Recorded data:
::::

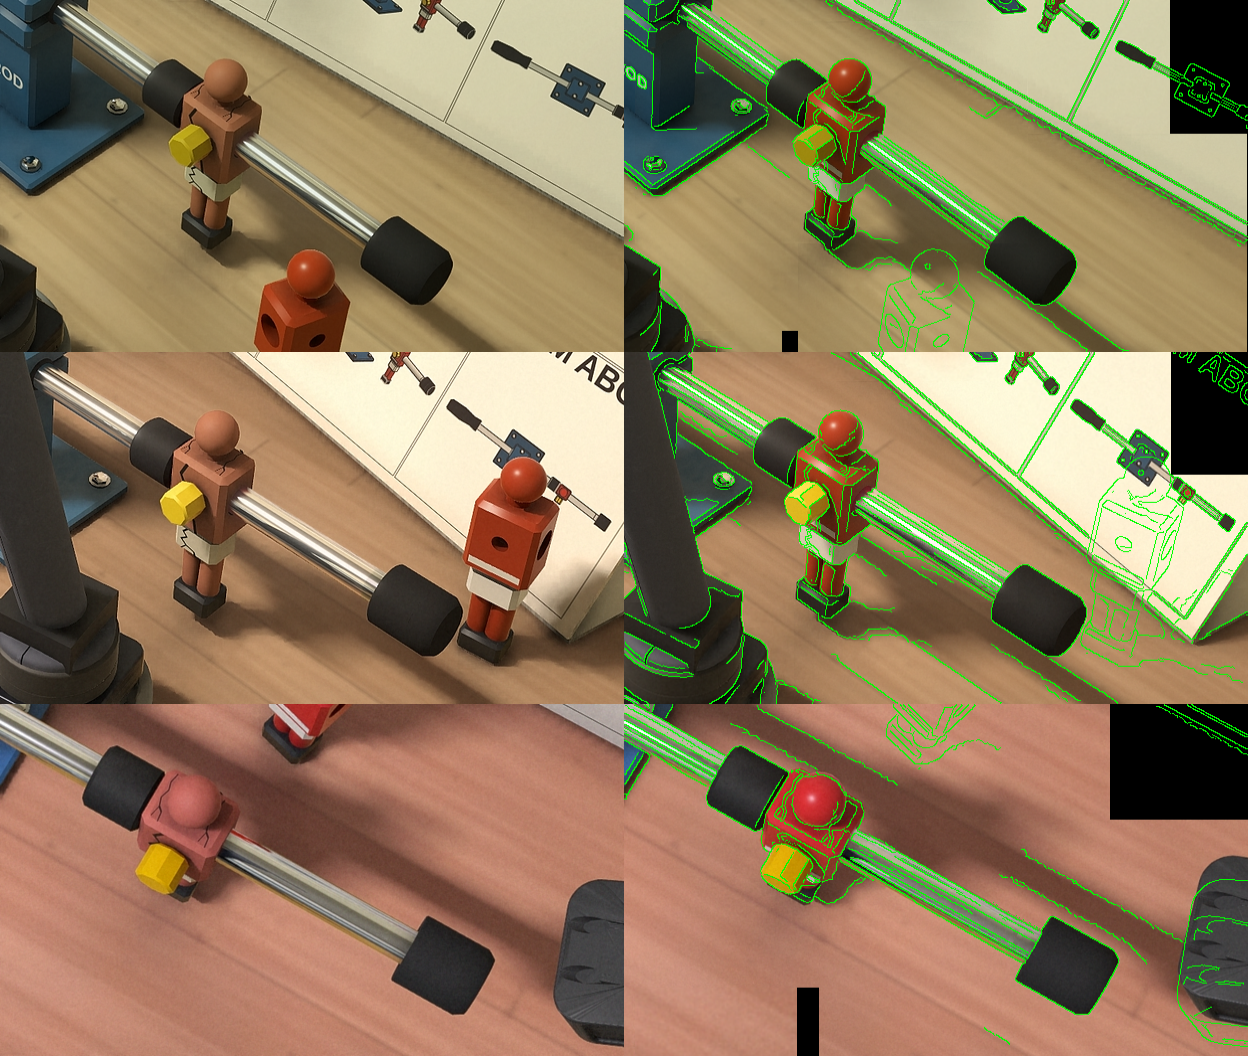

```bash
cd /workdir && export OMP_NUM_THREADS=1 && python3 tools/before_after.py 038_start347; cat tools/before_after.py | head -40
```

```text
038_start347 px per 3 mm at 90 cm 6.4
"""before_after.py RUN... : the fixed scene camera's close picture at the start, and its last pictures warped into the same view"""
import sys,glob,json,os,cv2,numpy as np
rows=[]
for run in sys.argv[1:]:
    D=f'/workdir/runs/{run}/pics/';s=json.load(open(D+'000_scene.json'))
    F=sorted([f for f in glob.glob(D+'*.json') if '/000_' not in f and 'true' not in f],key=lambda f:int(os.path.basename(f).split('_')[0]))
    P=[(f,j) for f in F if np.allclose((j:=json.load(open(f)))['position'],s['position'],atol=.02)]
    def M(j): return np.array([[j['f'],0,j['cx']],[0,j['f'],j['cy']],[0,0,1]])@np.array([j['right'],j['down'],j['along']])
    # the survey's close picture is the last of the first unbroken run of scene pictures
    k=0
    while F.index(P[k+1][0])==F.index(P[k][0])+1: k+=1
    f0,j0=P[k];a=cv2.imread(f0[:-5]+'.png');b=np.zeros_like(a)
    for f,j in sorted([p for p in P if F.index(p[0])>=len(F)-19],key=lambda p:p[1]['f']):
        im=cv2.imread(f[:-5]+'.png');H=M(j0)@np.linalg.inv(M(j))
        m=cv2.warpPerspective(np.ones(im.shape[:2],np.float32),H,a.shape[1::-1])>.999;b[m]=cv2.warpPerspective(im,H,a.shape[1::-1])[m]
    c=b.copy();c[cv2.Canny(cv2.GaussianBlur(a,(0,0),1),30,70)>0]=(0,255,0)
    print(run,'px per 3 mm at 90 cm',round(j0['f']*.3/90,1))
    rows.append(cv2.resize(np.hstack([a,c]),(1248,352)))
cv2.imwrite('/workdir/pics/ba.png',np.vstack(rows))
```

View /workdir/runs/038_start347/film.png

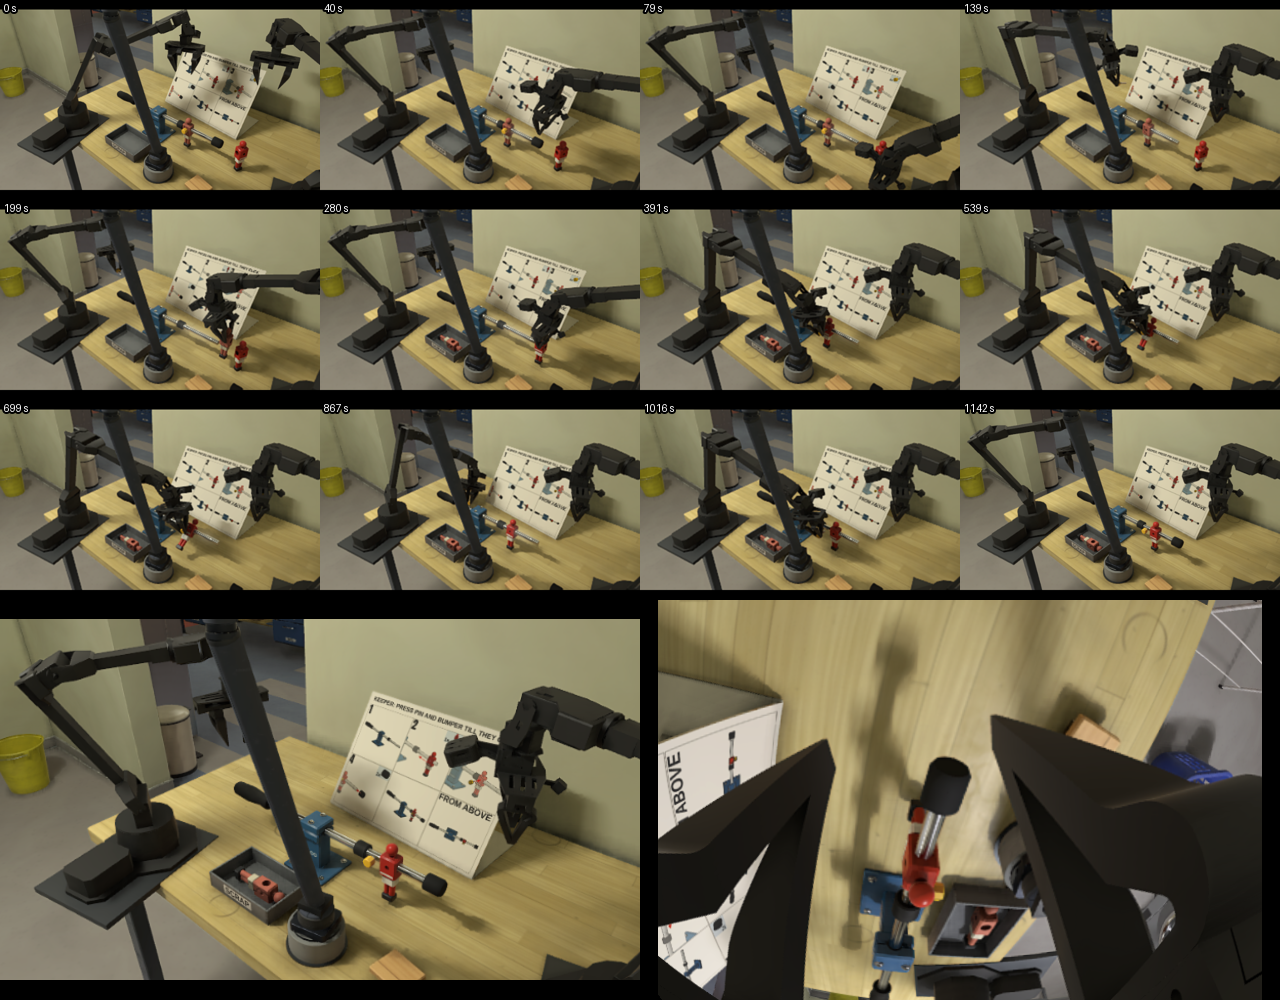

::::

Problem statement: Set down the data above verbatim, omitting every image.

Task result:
```bash
cd /workdir && export OMP_NUM_THREADS=1 && python3 tools/before_after.py 038_start347; cat tools/before_after.py | head -40
```

```text
038_start347 px per 3 mm at 90 cm 6.4
"""before_after.py RUN... : the fixed scene camera's close picture at the start, and its last pictures warped into the same view"""
import sys,glob,json,os,cv2,numpy as np
rows=[]
for run in sys.argv[1:]:
    D=f'/workdir/runs/{run}/pics/';s=json.load(open(D+'000_scene.json'))
    F=sorted([f for f in glob.glob(D+'*.json') if '/000_' not in f and 'true' not in f],key=lambda f:int(os.path.basename(f).split('_')[0]))
    P=[(f,j) for f in F if np.allclose((j:=json.load(open(f)))['position'],s['position'],atol=.02)]
    def M(j): return np.array([[j['f'],0,j['cx']],[0,j['f'],j['cy']],[0,0,1]])@np.array([j['right'],j['down'],j['along']])
    # the survey's close picture is the last of the first unbroken run of scene pictures
    k=0
    while F.index(P[k+1][0])==F.index(P[k][0])+1: k+=1
    f0,j0=P[k];a=cv2.imread(f0[:-5]+'.png');b=np.zeros_like(a)
    for f,j in sorted([p for p in P if F.index(p[0])>=len(F)-19],key=lambda p:p[1]['f']):
        im=cv2.imread(f[:-5]+'.png');H=M(j0)@np.linalg.inv(M(j))
        m=cv2.warpPerspective(np.ones(im.shape[:2],np.float32),H,a.shape[1::-1])>.999;b[m]=cv2.warpPerspective(im,H,a.shape[1::-1])[m]
    c=b.copy();c[cv2.Canny(cv2.GaussianBlur(a,(0,0),1),30,70)>0]=(0,255,0)
    print(run,'px per 3 mm at 90 cm',round(j0['f']*.3/90,1))
    rows.append(cv2.resize(np.hstack([a,c]),(1248,352)))
cv2.imwrite('/workdir/pics/ba.png',np.vstack(rows))
```

View /workdir/runs/038_start347/film.png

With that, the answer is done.